Les décisions concernant l’anticoagulation pendant la grossesse dépendent de l’indication de l’anticoagulation avant la grossesse. Certaines patientes nécessitent une anticoagulation de pleine intensité tout au long de la grossesse (comme les femmes ayant une valve cardiaque mécanique ou ayant subi une thrombose veineuse profonde au cours du premier trimestre), tandis que d’autres entrent dans des catégories plus nébuleuses. Ces patientes – y compris les femmes atteintes d’une thrombophilie héréditaire mais n’ayant jamais eu de caillot sanguin – sont à l’origine d’une grande partie de la controverse entourant l’anticoagulation pendant la grossesse. Pour les deux groupes de patientes (celles qui ont besoin d’une anticoagulation complète et celles qui ont besoin d’une prophylaxie), nous ajustons les doses pendant la grossesse, puis nous réfléchissons à la façon de manipuler l’anticoagulation autour de l’accouchement et du post-partum.
Dr Murphy : Il y a plusieurs domaines dans lesquels nous avons besoin de plus de recherche.
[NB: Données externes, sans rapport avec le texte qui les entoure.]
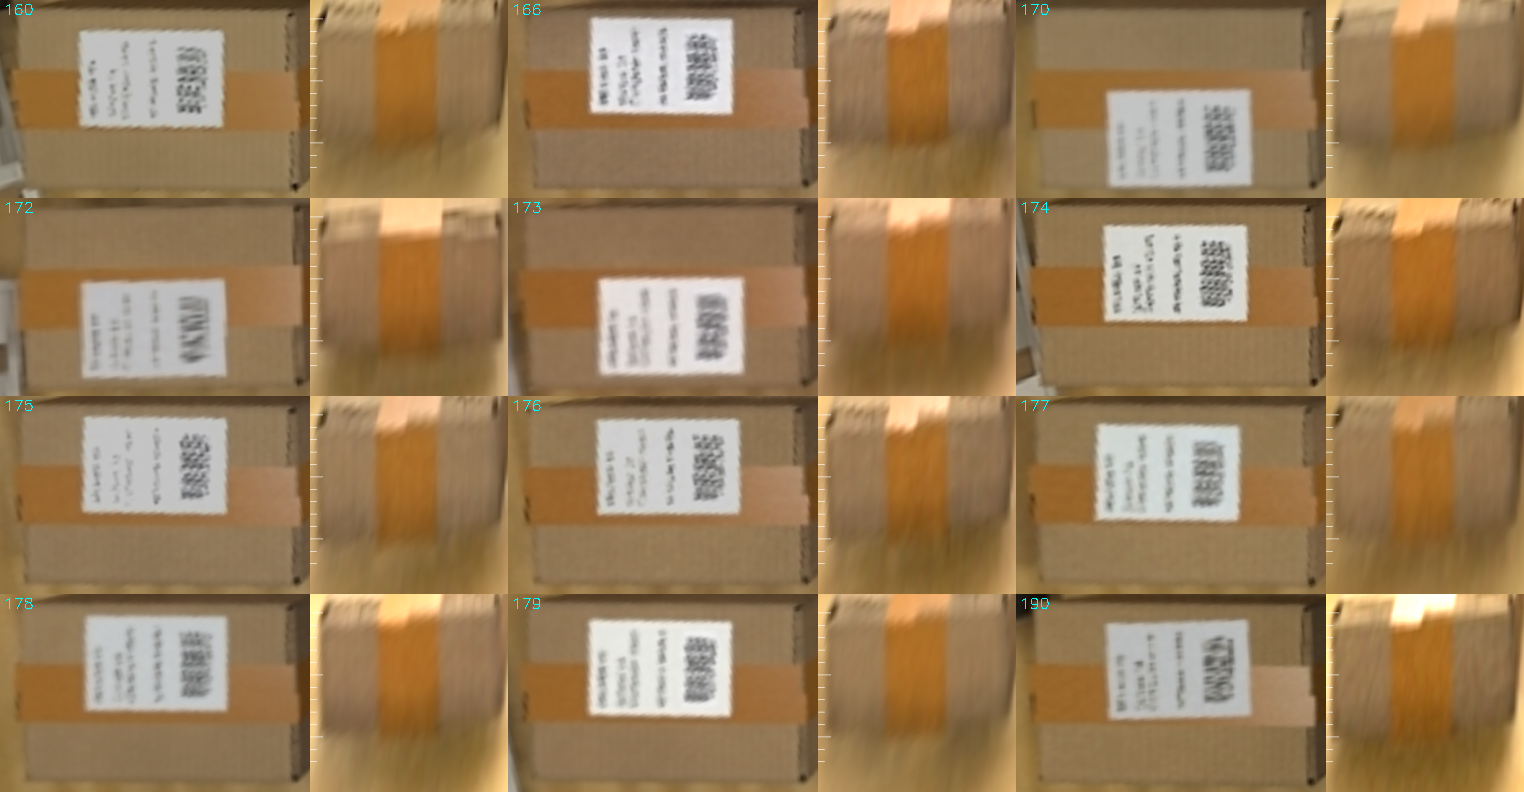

L’une des questions est de savoir si nous désescaladons la posologie des anticoagulants pour les femmes souffrant de TEV associée à la grossesse après une période de traitement initiale – en particulier pour les femmes qui présentent un risque élevé de saignement lié aux anticoagulants. Une revue systématique de quatre études posant précisément cette question a constaté que cela semblait être sûr, mais il y a des inquiétudes quant à la généralisation des résultats.7 Je ne pense pas que cela soit fait de manière routinière dans la pratique clinique.
La posologie d’anticoagulant pour une femme ayant des antécédents de TEV est un autre domaine controversé. Bien que la décision dépende, en partie, de la question de savoir si le caillot antérieur était lié à la grossesse ou aux œstrogènes, la plupart des directives s’accordent pour dire qu’il faut utiliser soit une HBPM prophylactique, soit une dose intermédiaire, soit une HNF. Un essai randomisé comparant deux doses d’HBPM pour la prévention de la TEV récurrente est en cours chez des femmes enceintes.8
La prévention de la TEV récurrente passe par l’administration de deux doses d’HBPM.